En lugar de aliviarle, el rechazo de Amelia produjo el efecto contrario en King.

No podía soportar verla pasar por su lado con los ojos fijos en el suelo para evitar mirarle. Sabía que Amelia estaba haciendo exactamente lo que él esperaba y que él se lo había buscado, pero empezaba a dudar. El corazón le daba un vuelco cada vez que la miraba. ¡Ansiaba que su padre regresara cuanto antes y se la llevara lejos de su vida, para no sentirse tentado nunca más! ¡Él no quería saber nada de una jovencita aburrida y cobarde como Amelia Howard!

Una noche, terminó su trabajo más temprano de lo habitual y llegó a tiempo para cenar con su madre y Amelia. La comida transcurrió tranquilamente v cuando terminaron se reunió con ellas en el salón. Se dedicó a hojear el periódico mientras ellas cosían pero no conseguía concentrarse. La guerra de los Bóers ocupaba las páginas centrales junto con el caso de un hombre condenado a morir ahorcado en Nuevo México por haber disparado contra otro. Sin embargo, no era capaz de mantener los ojos fijos en el periódico durante mucho rato. El cuerpo de Amelia, tan esbelto y delicado que parecía invitar a que sus brazos lo estrecharan, era una visión demasiado tentadora.

-Tu padre debe estar a punto de regresar, ¿no crees? -dijo Enid a su hijo-. Dijo que estarían fuera dos semanas y ya han pasado.

Amelia palideció. Había estado tan pendiente de sus propias emociones que el tiempo había pasado volando. Se puso tan nerviosa que empezaron a temblarle las manos y se pinchó con la aguja. Gimió y se llevó el dedo a la boca para detener la sangre.

-¿Tienes ganas de volver a casa, Amelia? -preguntó la señora Culhane.

-En realidad, más que una casa es una pensión -admitió-. Papá quiere comprar una casa pero de momento vivimos en tres habitaciones que la señora Spindle nos ha alquilado. Son muy acogedoras y, además, cocina para nosotros y el precio es muy razonable.

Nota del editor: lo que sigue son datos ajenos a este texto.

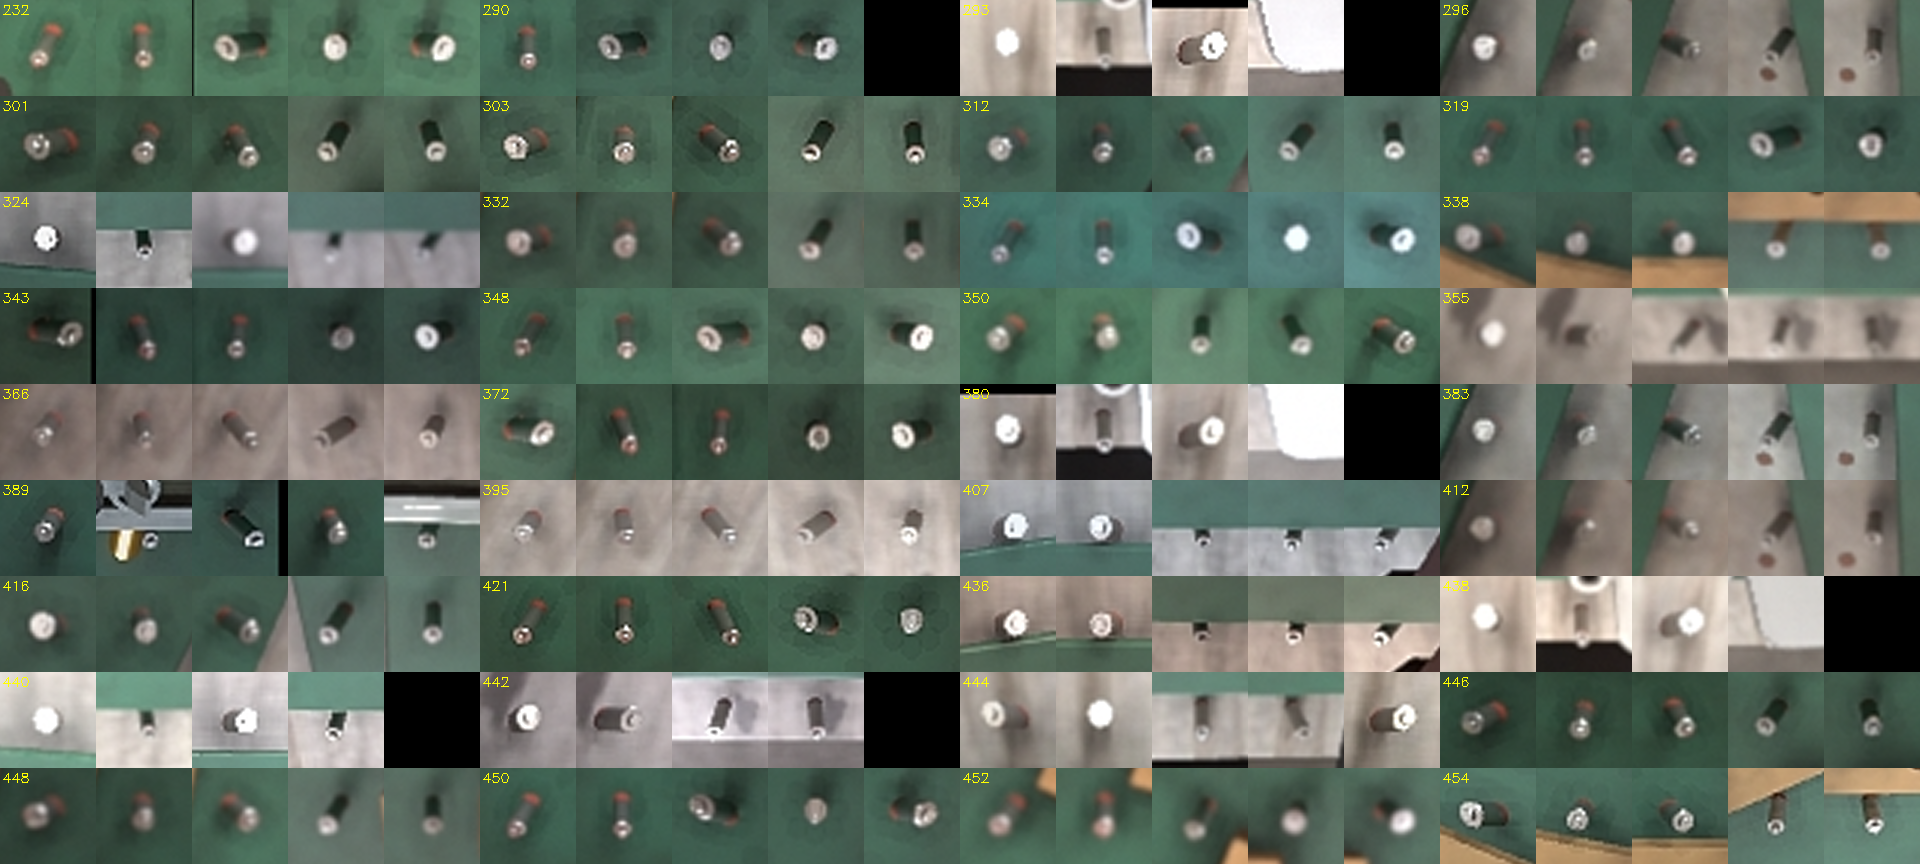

-Yo he vivido en esta casa desde el día que me casé -recordó Enid-. El padre de Brant acababa de construirla y estaba muy orgulloso de ella. Durante algún tiempo ocupamos las habitaciones que ahora son de King. La mayoría de los rancheros de la zona y sus familias asistieron a nuestra boda en la misma iglesia donde estuvimos el domingo. Supongo que tú también piensas casarte allí, ¿no es así? -añadió mirando a King.

-Si me caso -replicó él secamente.

-Apuesto a que Darcy quiere una boda por todo lo alto -insistió Enid.

-No hemos hecho planes -gruñó parapetado detrás del periódico.

-¿Ah, no? Creí que lo teníais todo decidido. Darcy habla como si fuera así.

Incluso ya ha decidido los cambios que va a realizar en mi propia casa -añadió sin mirarle.

King suspiró. Hacía días que sospechaba que Darcy había molestado a su madre con alguno de sus irreflexivos comentarios. Miró a Amelia de reojo pero su rostro no dejaba traslucir ninguna emoción. Era increíble; nada parecía impresionarla.

Nada excepto sus caricias, naturalmente.

-¿Te importa que hablemos de eso más tarde? -preguntó King, dejando el periódico a un lado y poniéndose en pie-. Vamos a dar un paseo, señorita Howard.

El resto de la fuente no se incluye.